Однако мне подумалось, что о смерти Высотина критик наверняка знает больше остальных. Или уж, по крайней мере, что-то он точно знает, иначе к чему бы все эти намеки? Впрочем, я не торопилась с выяснением, полагая, что не за горами то время, когда Иван Иванович сам с удовольствием мне все расскажет. Ведь потащил же он меня к этому Антону Бондаренко. И потом, у господина критика, судя по всему, была та же ахиллесова пята, что и у поэтов, если исходить из его версии. Тщеславие, тщеславие…
Мы подъехали к кирпичному домику, скрытому зеленым забором. Иван Иванович притормозил и, жутко скалясь, а это, как я уже заметила, являлось не чем иным, как дружеской улыбкой, заявил, что нам сюда. Я вышла из машины после того, как он галантно открыл передо мной дверцу, и последовала за своим гидом к дому. Калитка оказалась открытой, а двор был непривычно для частных домов пуст: ни курочки, ни даже собачки. Мы поднялись по крутым ступенькам крыльца, и Григорьев постучал кулаком в крашенную ядовито-коричневой краской дверь. Не дожидаясь ответа, он распахнул ее и поманил меня за собой. Складывалось впечатление, что Иван Иванович здесь бывал и раньше. Тогда зачем нужно было стучать? Я пожала плечами и шагнула в темные сени, а затем и в комнату, обставленную скудно и совсем по-деревенски — с печью, железной кроватью, столом и умывальником.
— Добрый день! — жизнерадостно просипел Григорьев кому-то, скрытому в другой комнате, отделенной от нас цветастой занавеской. — Антон, ты дома?
— Иду, — ответил тот как-то уж чересчур неохотно и появился в дверном проеме.
На первый взгляд ему можно было дать и двадцать, и тридцать лет. Этакий приятно-пухлый Илюша Обломов со смазливой бледной физиономией, на которой ярко выделялись детские губы и синие глаза. Пепельные волосы и трехдневная густая щетина на кругленьких щеках дополняли его образ. Он посмотрел на нас равнодушно, потом выдавил из себя:
— Здрасьте, проходите, — и показал на кровать.
— Вот, — суетливо засипел Григорьев, — приехал, как и обещал. По поводу стишка.
— Я понял, — поджал губы Антон и присел на табурет у стола.
Я осторожно опустилась на край кровати и впервые, пожалуй, ощутила, что происходящее как-то странно напоминает спектакль, в котором я выступаю в роли зрителя. Да, тогда эта мысль мелькнула впервые. Впрочем, я ее тут же прогнала и сосредоточилась на наблюдении. А понаблюдать было за чем. В том, что Григорьев здесь не впервые, я уже не сомневалась.
— Ну, Антон, давай рассказывай, — подсказал Григорьев.

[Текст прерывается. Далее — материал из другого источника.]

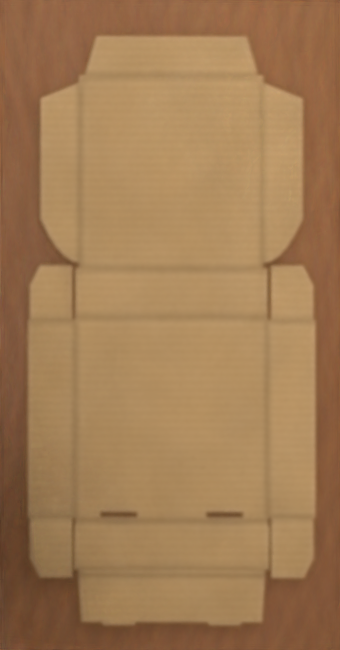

— А что рассказывать? — вяло поинтересовался тот. — Вы же…
— Как все было, — сверкнул глазами Иван Иванович, не давая Антону высказаться.
— Хорошо, — вздохнул парень тяжело и обреченно. Потом посмотрел на меня и начал: — С полгода назад я отправил Высотину дюжины две стихотворений. Хотел узнать его мнение, ну и вообще… Высотин ответил мне, что стихи сырые, что я и сам, в общем-то, знал, потому что пишу всего-то какой-нибудь год… — Снова пауза. — В общем, посоветовал не бросать это занятие и пожелал успехов. Потом знакомые предложили выбрать троечку стихов в их газету. Я выбрал, их напечатали… — Антон опять замолчал. — А потом выяснилось, что Высотин одно из моих стихотворений напечатал в своем сборнике, поменяв только последнюю строку. Вот и все.
— Вот видите, Танечка? — как-то злорадно заявил Григорьев.
Я, честно говоря, ничего не видела, кроме парня, которого заставили рассказать всю эту чушь. Не поверила я ни на грамм, и снова вернулось неприятное ощущение, что все это какой-то фарс. Однако я кивнула Ивану Ивановичу, а потом спросила у Антона:
— У вас сохранилось письмо Высотина?
Антон как-то странно на меня посмотрел, потом глянул на Григорьева и пожал плечами:
— Ну, сохранилось…
— А можно на него взглянуть? — попросила я.